For Immediate Release
        
EP Energy Announces Permian Drilling Joint Venture and Acceleration of Wolfcamp Program Development
HOUSTON, TEXAS, January 26, 2017EP Energy Corporation (NYSE:EPE) today announced it has, through a subsidiary, entered into a drilling joint venture with private capital investor Wolfcamp Drillco Operating L.P. (Investor), to fund future oil and natural gas development in its Wolfcamp program.
Drilling Joint Venture highlights
Up to a 150 well program in two 75 well tranches
Investor funds approximately $450MM for 60 percent of drilling, completion and equipping costs over the life of the program
Investor earns 50 percent working interest in each farmout well in the completed Wolfcamp interval
Significantly enhances program economics with well-level IRRs of more than 80 percent
Further illuminates Wolfcamp acreage value of approximately $20,000 per acre
EP Energy operates all wells in the program

“We are pleased to announce our Permian drilling joint venture, which will enable us to accelerate the development of our largest strategic asset in a balance sheet friendly manner,” said Brent Smolik, chairman, president, and chief executive officer of EP Energy Corporation. “During the past year, we significantly increased the value of our Wolfcamp asset with improved well performance, a lower cost structure and reduced royalty rates. This new capital commitment further improves and illuminates the acreage value of our Wolfcamp program.”
The Investor is participating in the development of an up to 150 well program in two separate 75 well tranches in areas of the company’s acreage, including Reagan and Crockett Counties.

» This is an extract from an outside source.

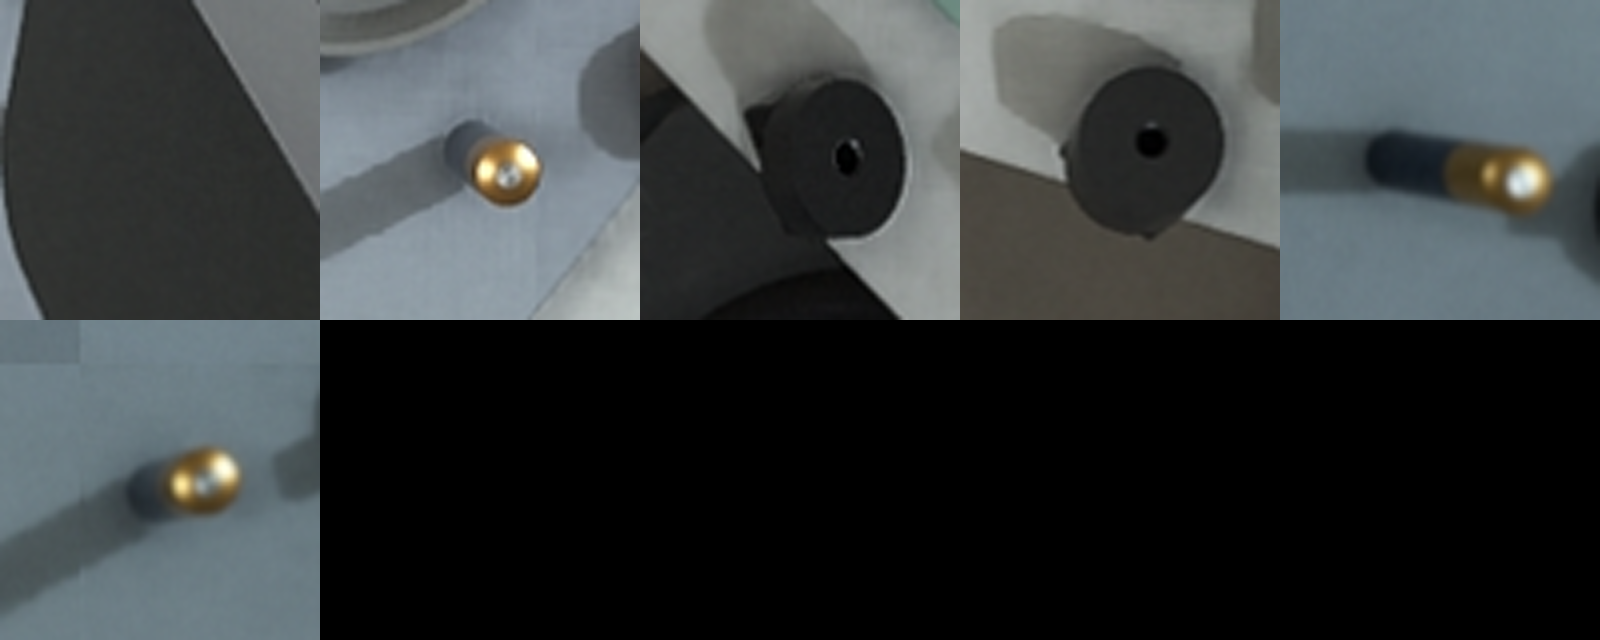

The Investor will fund 60 percent of the drilling, completion and equipping costs in exchange for a 50 percent working interest in the joint venture wells. Once the Investor achieves a 12 percent internal rate of return on its invested capital in each tranche, its working interest will revert to 15 percent. EP Energy will retain operational control of the joint venture assets. The first wells under the joint venture began production in January 2017.
Wolfcamp Drillco Operating L.P. is managed by, and its equity is owned by, affiliates of Apollo Global Management LLC, affiliates, of which beneficially own approximately 45 percent of EP Energy’s common stock and have representatives on its board of directors. The transaction was approved by the disinterested members of the EP Energy’s board of directors.
About EP Energy
The EP Energy team has a passion for finding and producing the oil and natural gas that enriches people’s lives. As a leading North American oil and natural gas producer, EP Energy has a proven strategy, a significant reserve base, multi-year drilling opportunities, and a strategic presence in a number of the country’s leading unconventional resource areas. EP Energy is active in key phases of the E&P value chain-acquiring, developing and producing oil and natural gas. For more information about EP Energy, visit epenergy.com.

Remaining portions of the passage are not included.